Новеллы в сборнике «Стена» (1939) рисуют различные ограничения этой абсолютной, экзистенциальной свободы. В новелле «Стена» — это смерть, смертный приговор, который лишает героев новеллы права на выбор, на свободное действие, а значит, лишает их статуса человека, превращаемого в плоть, в мертвую «вещь». В новелле «Комната» Пьер и не посягает на какое-либо действие, он запирается в полутемной комнате, отгораживаясь от всех, от семьи, «нормальных» людей, самодовольных и плоских мещан.

В новелле «Интимность» отчуждение переживается на уровне постели, где торжествует не любовь, а ненависть; для женщины границей свободы оказывается «сильный» мужчина. Герой новеллы «Детство вождя» сам убивает в себе человека, т.е. свободу, «поиск», «выбор», став «вождем», выбрав для себя «этикетку», ограничив себя определенной общественной позицией, позицией реакционера, националиста, заводчика.

Действие абсолютно свободное совершает герой новеллы «Герострат» Пьер Ильбер. Он встает в тот ряд, где Раскольников, Лафкадио, Мерсо, — совершает «немотивированное преступление»: покупает револьвер и убивает случайно встреченного прохожего. Этот «Герострат», правда, как будто мотивирует свое поведение, сообщая о ненависти и отвращении к людям, всем людям. Он желает быть собой, тогда как общество покоится на определенных правилах, для всех обязательных, в принятии которых он, Ильбер, не участвовал. Боги и для него умерли, нет ничего святого, ничего, способного остановить убийцу. Отчуждение, питавшееся в начале «Тошноты» критическим отношением к буржуазному «миру цвета плесени», быстро превратилось в ненависть к «нормальным», а затем и в отвращение ко всем прочим, к человечеству.

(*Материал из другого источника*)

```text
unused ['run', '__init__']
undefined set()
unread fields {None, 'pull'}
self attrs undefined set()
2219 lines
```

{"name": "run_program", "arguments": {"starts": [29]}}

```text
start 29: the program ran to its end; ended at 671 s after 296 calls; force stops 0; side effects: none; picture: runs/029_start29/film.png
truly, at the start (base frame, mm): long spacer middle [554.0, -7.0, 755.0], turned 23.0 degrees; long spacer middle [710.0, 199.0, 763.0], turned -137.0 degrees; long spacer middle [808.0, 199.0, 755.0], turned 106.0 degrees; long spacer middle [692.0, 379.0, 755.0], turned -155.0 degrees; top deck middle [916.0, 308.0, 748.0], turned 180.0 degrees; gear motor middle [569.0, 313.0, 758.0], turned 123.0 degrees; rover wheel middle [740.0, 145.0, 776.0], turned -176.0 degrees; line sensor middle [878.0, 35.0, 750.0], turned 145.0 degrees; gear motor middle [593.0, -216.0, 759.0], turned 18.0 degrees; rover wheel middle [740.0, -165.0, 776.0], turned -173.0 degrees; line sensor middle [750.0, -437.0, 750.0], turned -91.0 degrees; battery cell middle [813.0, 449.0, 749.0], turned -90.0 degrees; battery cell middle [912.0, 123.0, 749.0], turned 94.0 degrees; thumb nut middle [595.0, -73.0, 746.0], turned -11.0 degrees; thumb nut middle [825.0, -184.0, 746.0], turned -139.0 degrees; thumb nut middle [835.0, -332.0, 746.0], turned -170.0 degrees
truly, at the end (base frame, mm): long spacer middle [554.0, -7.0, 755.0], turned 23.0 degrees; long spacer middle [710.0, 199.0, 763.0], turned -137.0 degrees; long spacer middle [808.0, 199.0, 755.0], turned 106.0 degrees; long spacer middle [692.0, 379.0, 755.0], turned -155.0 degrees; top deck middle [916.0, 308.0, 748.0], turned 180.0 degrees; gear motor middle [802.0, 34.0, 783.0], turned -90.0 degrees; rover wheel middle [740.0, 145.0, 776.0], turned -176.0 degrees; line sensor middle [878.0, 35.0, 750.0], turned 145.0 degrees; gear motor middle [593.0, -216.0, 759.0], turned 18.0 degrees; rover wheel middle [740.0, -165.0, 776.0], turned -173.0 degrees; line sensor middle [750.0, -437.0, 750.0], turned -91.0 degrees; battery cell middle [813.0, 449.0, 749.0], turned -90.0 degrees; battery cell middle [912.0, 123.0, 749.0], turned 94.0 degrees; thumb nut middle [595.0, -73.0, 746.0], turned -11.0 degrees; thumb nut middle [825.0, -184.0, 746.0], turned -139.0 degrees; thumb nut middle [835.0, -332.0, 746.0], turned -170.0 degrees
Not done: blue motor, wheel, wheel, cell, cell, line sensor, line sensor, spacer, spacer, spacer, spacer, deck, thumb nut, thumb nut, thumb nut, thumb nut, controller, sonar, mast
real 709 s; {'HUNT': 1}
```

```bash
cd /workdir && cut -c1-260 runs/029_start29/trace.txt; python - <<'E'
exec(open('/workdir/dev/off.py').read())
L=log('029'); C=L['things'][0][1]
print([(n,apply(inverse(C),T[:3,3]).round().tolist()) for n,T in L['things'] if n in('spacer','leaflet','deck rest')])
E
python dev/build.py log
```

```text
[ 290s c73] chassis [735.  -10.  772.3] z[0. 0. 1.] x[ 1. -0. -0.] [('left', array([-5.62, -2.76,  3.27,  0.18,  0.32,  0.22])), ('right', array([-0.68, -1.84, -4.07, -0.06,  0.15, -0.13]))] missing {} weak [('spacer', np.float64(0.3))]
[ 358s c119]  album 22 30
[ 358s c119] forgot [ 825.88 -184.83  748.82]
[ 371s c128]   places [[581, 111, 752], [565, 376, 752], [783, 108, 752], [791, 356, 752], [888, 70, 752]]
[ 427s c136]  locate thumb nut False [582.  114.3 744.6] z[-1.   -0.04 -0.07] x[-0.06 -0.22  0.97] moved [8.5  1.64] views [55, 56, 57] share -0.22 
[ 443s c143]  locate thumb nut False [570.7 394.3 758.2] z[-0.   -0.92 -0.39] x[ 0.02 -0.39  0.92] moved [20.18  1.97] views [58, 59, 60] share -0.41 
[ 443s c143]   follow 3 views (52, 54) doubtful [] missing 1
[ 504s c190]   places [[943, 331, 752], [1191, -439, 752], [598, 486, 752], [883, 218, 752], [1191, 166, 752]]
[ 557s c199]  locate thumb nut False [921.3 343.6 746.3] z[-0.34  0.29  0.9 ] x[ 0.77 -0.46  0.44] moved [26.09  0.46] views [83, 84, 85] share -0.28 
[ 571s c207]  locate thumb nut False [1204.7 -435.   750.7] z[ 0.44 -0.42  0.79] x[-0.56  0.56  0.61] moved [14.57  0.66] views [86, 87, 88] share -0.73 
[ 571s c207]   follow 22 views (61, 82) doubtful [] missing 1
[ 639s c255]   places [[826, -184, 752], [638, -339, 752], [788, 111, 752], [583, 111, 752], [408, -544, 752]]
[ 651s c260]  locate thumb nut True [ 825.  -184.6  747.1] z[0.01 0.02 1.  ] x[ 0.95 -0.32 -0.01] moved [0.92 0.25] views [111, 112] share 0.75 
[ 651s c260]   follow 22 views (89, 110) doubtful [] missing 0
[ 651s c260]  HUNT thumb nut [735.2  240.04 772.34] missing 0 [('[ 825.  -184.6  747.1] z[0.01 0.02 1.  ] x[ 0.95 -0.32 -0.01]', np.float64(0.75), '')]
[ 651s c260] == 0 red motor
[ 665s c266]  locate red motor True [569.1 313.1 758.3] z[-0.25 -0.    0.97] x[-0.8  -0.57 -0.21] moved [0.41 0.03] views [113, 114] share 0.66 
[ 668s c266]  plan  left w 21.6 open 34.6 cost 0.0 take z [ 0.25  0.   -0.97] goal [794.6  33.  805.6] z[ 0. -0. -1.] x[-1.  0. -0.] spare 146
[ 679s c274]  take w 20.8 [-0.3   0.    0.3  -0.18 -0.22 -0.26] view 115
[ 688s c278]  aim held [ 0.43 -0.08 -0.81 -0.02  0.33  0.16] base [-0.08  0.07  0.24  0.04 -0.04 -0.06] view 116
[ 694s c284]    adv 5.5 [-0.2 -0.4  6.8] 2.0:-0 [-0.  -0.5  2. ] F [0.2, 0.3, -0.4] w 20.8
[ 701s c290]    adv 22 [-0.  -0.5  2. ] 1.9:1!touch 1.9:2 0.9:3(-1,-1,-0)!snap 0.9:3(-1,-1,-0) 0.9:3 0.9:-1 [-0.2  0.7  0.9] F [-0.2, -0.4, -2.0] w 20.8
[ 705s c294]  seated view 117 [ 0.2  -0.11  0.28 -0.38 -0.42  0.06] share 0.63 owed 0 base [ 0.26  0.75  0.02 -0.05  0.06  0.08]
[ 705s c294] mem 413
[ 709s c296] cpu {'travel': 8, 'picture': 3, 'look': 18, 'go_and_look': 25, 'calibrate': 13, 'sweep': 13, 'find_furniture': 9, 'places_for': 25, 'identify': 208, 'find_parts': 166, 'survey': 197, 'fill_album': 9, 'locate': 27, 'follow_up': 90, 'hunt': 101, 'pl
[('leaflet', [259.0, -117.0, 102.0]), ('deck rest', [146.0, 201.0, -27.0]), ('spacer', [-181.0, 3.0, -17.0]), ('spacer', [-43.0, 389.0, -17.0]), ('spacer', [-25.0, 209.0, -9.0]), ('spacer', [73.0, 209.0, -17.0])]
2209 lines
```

«Ад — это другие» — такую идею иллюстрирует пьеса Сартра «За запертой дверью» (1944). В некую комнату, похожую на номер заурядного отеля, вводят трех персонажей — с ними в этой комнате ад и появляется, поскольку они преданы адским мукам общения друг с другом, а значит, злобе и ненависти. Каждый из них и палач и жертва одновременно, ибо каждый есть ограничение свободы другого, низведение свободного сознания до уровня видимой поверхности, сведение к «вещи». Даже мысль другого убивает, не только взгляд, поскольку и взгляд, и мысль «оценивают», навешивают на «я» ту или иную «этикетку».

«Испытание взглядом», писал Сартр в книге «Бытие и ничто», — это испытание «неуловимой субъективностью Другого», его свободой, убивающей «мои возможности». Следовательно, общество в трактовке Сартра — это совокупность индивидуумов, находящихся в состоянии перманентной войны друг с другом, войны не на жизнь, а на смерть.

Все действующие лица драмы Сартра — покойники, волею автора продолжающие свое существование в аду потустороннего мира. Но «ничего, кроме жизни, нет» — это важнейший вывод атеистического экзистенциализма Сартра. Нельзя поделить ответственность, растворить ее в утопиях потустороннего существования. Все персонажи знают о том, что с ними произошло, — но ничего не могут изменить, никакая воля ничего не может поделать с завершившейся жизнью, с прошлым, которое всегда остается мертвой, не подлежащей изменению, не знающей выбора «фактичностью».

Момент превращения «бытия-в-себе» в «бытие-для-себя», т.е. «вещи» в свободное сознание зафиксирован в драме «Мухи» (1943). Герой знаменитого мифа Орест вначале принадлежит обществу, в котором все поступки человека определялись волей божьей. Тирания богов поддерживается земными тиранами; в роли кровавого деспота выступает Эгисф, убийца отца Ореста, царя Агамемнона, занявший его место и на троне, и в постели Клитемнестры, матери Ореста. Опора тирании — народ, скованный страхом и нечистой совестью. Орест человеком себя не чувствует, все ему дано, он сводим к сумме знаний, к «фактичности», он «бытие-в-себе». Все другие, Эгисф, Юпитер, Педагог, сестра Электра, превращают Ореста в «объект оценок», в «этикетку».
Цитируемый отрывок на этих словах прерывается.